School Would Cost $40,000 Per Kid Per Year
Proposed boarding school is part of Common Council’s “Public Safety Action Plan.”
It costs $40,000 per student per year to support the kind of urban boarding school the Common Council’s “Public Safety Action Plan” cites to show the potential of such a facility in Milwaukee County, according to the Harvard study cited in the plan. But the SEED schools analyzed in the Harvard study and the urban boarding school envisioned by the Milwaukee action plan’s anonymous authors would be vastly different in almost every important respect. SEED schools select students through a lottery because there are just too many applications from families and children who want to attend; the Milwaukee school, in contrast, would in essence serve as a correctional facility, complete with boot camp, that judges would order delinquents to attend.
The action plan does not name the Harvard study, but it clearly is “The Potential of Urban Boarding Schools for the Poor: Evidence from SEED,” by Vilsa E. Curto, of Stanford University, and Roland G. Fryer, Jr., a Harvard economist.
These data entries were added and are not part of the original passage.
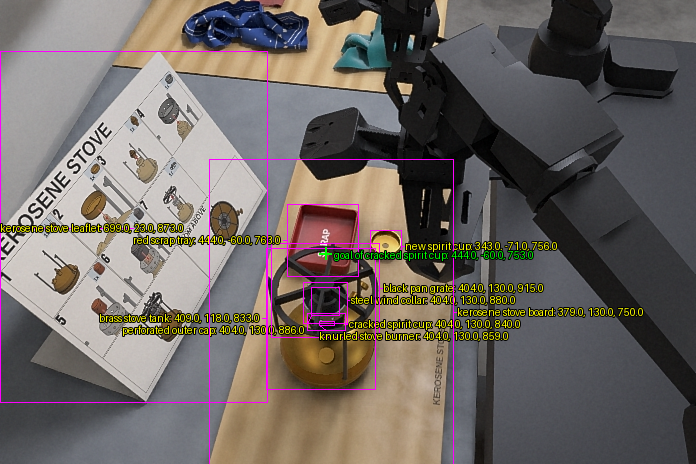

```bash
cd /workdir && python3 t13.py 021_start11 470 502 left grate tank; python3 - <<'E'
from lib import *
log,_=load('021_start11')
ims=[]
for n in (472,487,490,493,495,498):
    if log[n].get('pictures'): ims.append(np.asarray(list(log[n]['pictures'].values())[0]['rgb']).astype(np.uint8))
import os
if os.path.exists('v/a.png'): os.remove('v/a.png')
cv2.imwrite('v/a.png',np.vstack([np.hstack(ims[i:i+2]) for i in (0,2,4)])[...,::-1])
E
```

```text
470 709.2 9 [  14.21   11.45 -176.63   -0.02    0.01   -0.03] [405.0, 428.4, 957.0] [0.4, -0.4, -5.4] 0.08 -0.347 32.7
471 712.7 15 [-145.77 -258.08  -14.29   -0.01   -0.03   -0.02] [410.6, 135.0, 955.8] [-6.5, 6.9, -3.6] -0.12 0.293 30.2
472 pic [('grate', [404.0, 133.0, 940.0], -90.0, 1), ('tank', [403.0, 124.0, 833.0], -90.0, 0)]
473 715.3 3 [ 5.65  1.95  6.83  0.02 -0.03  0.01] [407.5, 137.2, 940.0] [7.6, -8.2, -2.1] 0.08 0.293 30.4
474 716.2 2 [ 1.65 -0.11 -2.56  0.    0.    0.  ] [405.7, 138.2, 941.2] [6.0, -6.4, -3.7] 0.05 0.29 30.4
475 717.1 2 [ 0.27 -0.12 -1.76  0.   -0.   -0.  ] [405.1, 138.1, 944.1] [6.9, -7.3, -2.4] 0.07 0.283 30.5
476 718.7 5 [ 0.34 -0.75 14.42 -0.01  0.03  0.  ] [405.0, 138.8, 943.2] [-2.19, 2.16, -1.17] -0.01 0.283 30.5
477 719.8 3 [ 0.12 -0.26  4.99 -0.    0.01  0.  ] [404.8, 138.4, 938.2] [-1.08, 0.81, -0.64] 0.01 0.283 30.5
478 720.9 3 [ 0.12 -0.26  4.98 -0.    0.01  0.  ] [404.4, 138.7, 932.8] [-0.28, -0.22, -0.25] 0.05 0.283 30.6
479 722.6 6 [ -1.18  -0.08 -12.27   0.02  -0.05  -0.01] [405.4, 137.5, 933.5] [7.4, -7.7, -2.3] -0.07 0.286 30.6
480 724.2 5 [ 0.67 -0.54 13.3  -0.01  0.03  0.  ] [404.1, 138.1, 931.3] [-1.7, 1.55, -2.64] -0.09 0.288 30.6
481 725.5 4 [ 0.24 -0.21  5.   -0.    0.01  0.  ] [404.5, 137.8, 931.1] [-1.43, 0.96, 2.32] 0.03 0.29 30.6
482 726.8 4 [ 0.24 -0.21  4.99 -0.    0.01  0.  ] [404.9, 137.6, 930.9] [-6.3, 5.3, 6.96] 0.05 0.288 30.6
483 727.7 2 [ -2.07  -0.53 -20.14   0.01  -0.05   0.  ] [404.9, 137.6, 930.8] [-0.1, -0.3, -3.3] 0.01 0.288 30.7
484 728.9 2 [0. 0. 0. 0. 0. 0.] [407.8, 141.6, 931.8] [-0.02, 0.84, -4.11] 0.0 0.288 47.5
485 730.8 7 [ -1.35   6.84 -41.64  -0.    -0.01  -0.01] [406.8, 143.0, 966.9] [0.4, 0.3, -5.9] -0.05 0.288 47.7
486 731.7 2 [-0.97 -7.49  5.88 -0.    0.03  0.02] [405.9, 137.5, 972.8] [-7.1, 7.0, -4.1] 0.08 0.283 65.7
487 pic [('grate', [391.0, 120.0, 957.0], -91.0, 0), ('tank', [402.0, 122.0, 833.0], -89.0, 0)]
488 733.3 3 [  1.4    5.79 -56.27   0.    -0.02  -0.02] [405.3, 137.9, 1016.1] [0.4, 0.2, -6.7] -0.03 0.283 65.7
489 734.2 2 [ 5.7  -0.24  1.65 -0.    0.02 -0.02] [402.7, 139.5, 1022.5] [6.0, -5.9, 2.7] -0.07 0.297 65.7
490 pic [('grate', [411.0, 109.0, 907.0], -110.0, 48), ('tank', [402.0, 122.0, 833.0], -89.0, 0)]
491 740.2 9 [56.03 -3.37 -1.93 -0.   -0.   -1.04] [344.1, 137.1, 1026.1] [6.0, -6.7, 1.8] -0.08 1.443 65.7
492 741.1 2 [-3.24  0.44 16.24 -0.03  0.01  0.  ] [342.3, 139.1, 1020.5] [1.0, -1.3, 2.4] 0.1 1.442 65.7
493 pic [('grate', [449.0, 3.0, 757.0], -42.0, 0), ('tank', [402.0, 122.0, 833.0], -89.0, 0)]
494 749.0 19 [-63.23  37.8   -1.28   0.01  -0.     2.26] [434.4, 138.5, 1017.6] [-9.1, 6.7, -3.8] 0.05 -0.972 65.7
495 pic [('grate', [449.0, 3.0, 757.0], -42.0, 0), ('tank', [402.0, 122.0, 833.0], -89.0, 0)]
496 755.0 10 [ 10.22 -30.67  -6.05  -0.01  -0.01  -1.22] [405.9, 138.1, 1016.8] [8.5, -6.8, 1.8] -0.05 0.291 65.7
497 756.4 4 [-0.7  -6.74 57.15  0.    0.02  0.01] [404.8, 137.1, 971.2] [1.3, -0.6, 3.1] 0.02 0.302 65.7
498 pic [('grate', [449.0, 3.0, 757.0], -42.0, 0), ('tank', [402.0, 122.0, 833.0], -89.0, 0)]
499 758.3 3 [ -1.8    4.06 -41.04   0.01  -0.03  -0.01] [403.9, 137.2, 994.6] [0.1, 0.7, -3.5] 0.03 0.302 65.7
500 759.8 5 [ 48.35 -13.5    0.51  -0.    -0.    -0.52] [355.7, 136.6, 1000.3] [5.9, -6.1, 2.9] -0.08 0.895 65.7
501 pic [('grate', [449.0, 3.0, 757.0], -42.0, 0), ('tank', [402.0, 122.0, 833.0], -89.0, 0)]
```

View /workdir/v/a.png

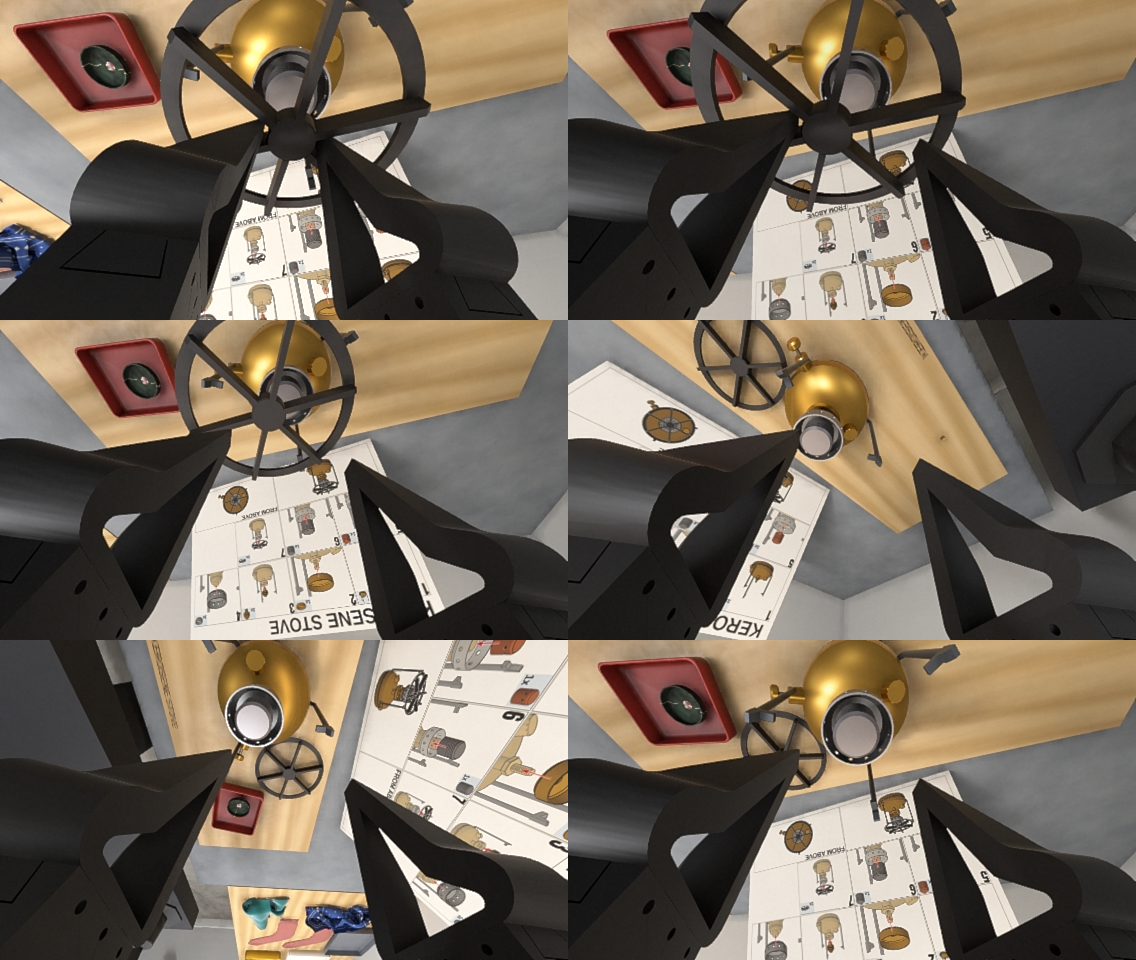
“Unfortunately, however, calculating the non-test score benefits of attending SEED is difficult and, at this stage in the life-cycle of their oldest cohorts, premature,” they say. “Whether or not the total benefits of attending SEED outweigh the costs can be known with the passage of time.”
To enroll in a SEED school, students must be entering sixth grade; presumably, that would not be the case in Milwaukee — older students ordered to attend the school would not get the benefits of some of the foundational educational experiences SEED schools provide. SEED schools also can “counsel out” or expel students — where would the Milwaukee boarding school send students who don’t measure up? The council’s action plan says the county should build and operate the school. Here is the council’s verbiage, per the action plan, under the recommendation, “Establish a local boarding school with boot camp-style and ‘rite of passage’ programs for at-risk youths.”
A local boarding school would provide an intermediate level of “staff-secure” detention between facilities like the unlocked St. Charles shelter and locked detention at Lincoln Hills. Integrated boot camp-style programs could be incorporated to help youths learn discipline. Likewise, “rites of passage” programs, such as those provided through Milwaukee’s Be The Change initiative, would help youths transition to adulthood and attain the self-knowledge needed to achieve cultural, social and academic success.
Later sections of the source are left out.